これまで、よく言えば用心深く、言い換えればチャレンジ精神の欠片も無いつまらない人生を送っていた自分には無縁な場所であり、風邪をひいたときなんかに受診する近所のクリニックとは全くの別物だった。
入り口からしてホテルかと疑うほどの立派な造り。
堂々とした佇まいで、足早に進んでいってしまう来碧さんを後から慌てて追いかける。はたから見れば、主人とポンコツ召使いに違いない。
これまで共に過ごす中で度々思う事はあったが、やはり俺と来碧さんは生きてきた世界がまるで違う。
そんな彼と、これから先寄り添って人生を歩んでいく。
…今日は、それを彼の親御さんに報告する大切な日。
あぁ、ダメだ。
今になって昨日のパンチがまた効いてきた。
鈍い痛みを訴える腹に手を当て、深く息を吸い込んだ。
ここまで来ておいて、勘弁してくれよな。
自分の精神の弱さには呆れてしまうよ、まったく。
「綾……あぁっと、すばる。エレベーター乗るぞ」
「ひえ??え、ぁ…うん!今!」
ただでさえ非日常。
それに加わる新たな呼び名は、自身を更に混乱させるには十分だ。一瞬にして耳まで体温の上昇を感じた。

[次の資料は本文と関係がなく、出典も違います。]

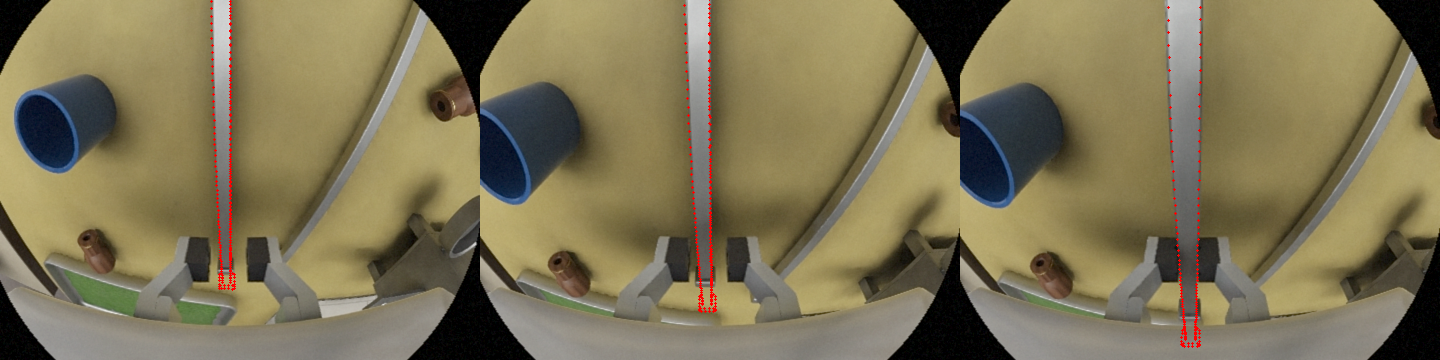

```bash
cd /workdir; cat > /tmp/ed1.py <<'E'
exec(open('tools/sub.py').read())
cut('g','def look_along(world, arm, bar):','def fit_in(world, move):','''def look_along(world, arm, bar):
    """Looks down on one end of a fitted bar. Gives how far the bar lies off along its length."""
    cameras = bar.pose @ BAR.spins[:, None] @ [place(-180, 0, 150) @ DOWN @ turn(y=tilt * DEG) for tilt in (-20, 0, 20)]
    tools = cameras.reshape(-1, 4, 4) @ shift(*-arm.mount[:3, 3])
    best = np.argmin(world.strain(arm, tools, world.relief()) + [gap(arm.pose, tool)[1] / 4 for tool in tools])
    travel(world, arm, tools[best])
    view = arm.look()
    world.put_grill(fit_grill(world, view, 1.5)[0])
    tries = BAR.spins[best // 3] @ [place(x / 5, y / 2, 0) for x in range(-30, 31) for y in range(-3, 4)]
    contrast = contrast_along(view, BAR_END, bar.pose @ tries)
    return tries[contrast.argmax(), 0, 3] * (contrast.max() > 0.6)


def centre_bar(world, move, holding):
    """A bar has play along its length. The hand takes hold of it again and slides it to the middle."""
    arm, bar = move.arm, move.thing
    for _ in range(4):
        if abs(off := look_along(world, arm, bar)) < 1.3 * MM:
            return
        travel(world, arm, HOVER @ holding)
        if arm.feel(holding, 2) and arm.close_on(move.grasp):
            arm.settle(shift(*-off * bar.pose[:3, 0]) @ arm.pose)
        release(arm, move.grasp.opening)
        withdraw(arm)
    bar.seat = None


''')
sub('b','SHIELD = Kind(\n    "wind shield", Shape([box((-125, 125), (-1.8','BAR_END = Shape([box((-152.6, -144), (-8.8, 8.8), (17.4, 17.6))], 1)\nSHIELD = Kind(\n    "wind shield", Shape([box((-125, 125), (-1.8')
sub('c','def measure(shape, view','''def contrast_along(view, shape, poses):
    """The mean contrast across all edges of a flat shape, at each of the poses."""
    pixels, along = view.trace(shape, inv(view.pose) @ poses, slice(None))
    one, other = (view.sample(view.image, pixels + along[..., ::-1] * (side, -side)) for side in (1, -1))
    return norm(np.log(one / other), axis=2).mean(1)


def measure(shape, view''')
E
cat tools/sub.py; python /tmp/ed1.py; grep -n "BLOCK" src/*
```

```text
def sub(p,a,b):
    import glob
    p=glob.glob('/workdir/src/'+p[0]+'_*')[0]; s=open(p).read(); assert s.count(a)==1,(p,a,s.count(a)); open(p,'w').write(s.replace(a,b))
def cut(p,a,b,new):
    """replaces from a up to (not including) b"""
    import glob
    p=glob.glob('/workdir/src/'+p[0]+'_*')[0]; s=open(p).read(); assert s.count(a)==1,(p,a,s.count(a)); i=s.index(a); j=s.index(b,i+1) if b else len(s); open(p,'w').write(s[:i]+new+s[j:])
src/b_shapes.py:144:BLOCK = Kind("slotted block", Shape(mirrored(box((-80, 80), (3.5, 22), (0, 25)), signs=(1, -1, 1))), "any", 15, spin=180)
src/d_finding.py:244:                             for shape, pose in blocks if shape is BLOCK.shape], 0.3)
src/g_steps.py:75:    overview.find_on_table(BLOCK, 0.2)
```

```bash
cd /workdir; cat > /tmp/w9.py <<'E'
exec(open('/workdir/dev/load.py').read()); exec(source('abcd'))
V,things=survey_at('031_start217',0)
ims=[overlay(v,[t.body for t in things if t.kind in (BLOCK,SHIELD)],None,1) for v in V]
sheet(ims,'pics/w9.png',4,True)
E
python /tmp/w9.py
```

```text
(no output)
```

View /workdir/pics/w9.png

そんなスマートに呼ばれると、今度はこちらが照れてしまう。自ら言った事ではあるが、やはりそう簡単に慣れはしないらしい。
後頭部を掻きながら、数刻前の悪戯心を早速後悔する始末である。
せめて、帰りまで待つべきだったかもしれない…。
挙動不審な怪しい人物を前にして、来碧さんのお母様が認めてくれる訳もないだろう。
正方形を規則的に組み合わせた床から視線を外し、呼ばれた方へと目を向けたその時。
──予想外の光景に思わず、声を失った。
「……な、何だよ。人の顔ばっか見てないで早く乗れ」
「…………は、ぃ…」
スマートは言い換えよう。
来碧さんは、頑張り屋さんだ。……多分。
鏡など無いのだから確認は出来ないが、恐らく俺以上に赤くなっている来碧さんを見てどきっとした。もはや心臓がかなりの音を立てた気がする。
聞こえていないか、はたまた飛び出して来ないか、それはもう心配で堪らなくなるほどに。